The (u,v)-Calkin-Wilf Forest

TL;DR

This paper extends the Calkin-Wilf tree by exploring properties of a generalized (u,v)-Calkin-Wilf forest associated with specific matrices, revealing new symmetry and structural insights into rational number enumeration.

Contribution

It introduces a generalized (u,v)-Calkin-Wilf forest, extending known properties of the original tree to a broader setting involving matrices with nonnegative integer parameters.

Findings

Extended symmetry and successor formulas to the (u,v)-Calkin-Wilf forest

Analyzed the ancestry of rational numbers within the generalized trees

Connected the structure of these trees to matrix representations

Abstract

In this paper we consider a refinement, due to Nathanson, of the Calkin-Wilf tree.

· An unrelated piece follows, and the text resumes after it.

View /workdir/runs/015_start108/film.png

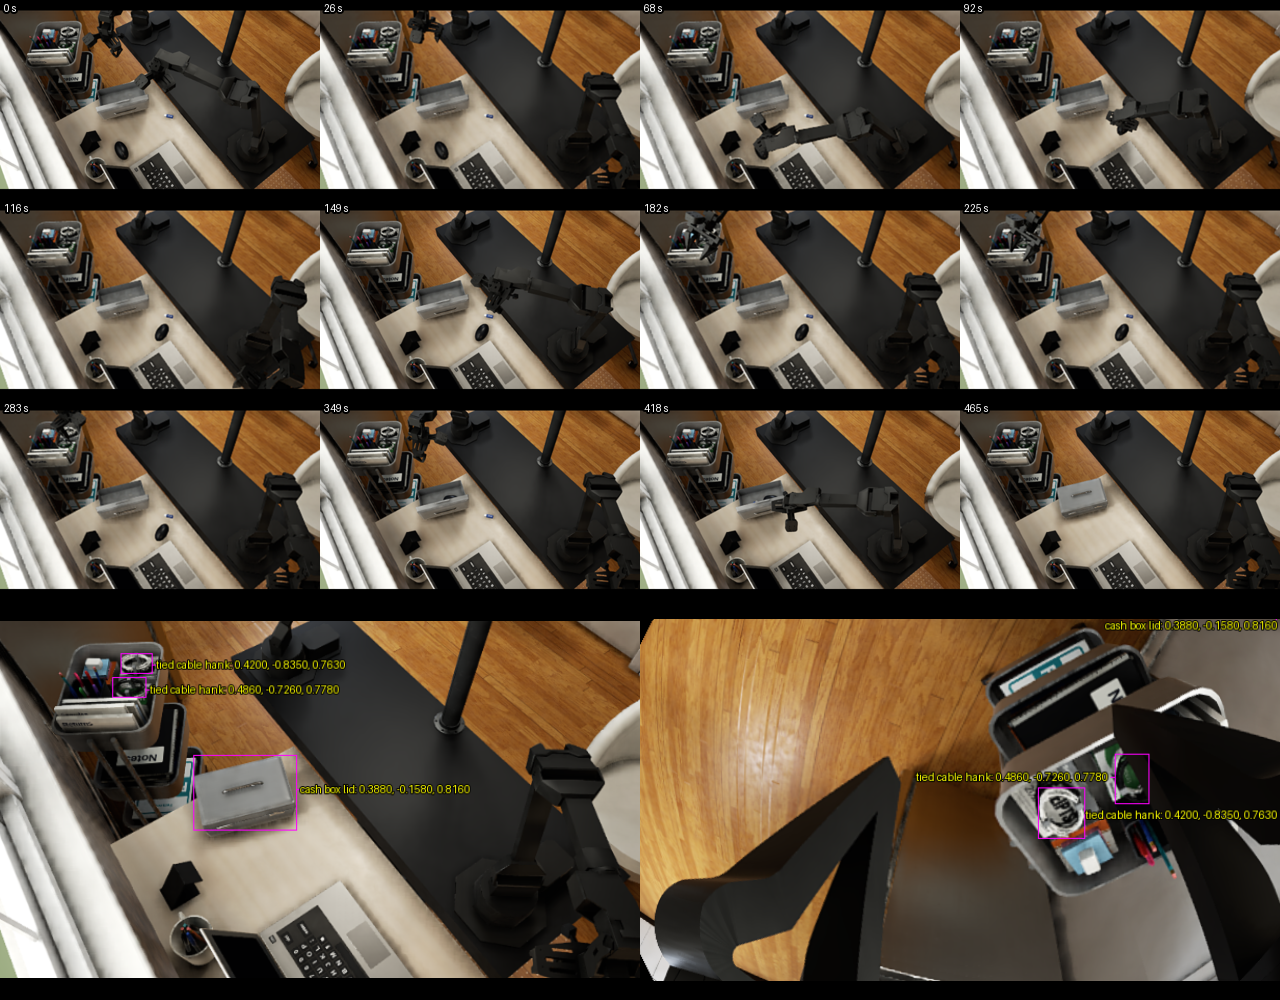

In particular, we study the properties of such trees associated with the matrices $L_u=\begin{bmatrix} 1 & 0 \\ u & 1\end{bmatrix}$ and $R_v=\begin{bmatrix} 1 & v \\ 0& 1\end{bmatrix}$, where $u$ and $v$ are nonnegative integers. We extend several known results of the original Calkin-Wilf tree, including the symmetry, numerator-denominator, and successor formulas, to this new setting. Additionally, we study the ancestry of a rational number appearing in a generalized Calkin-Wilf tree.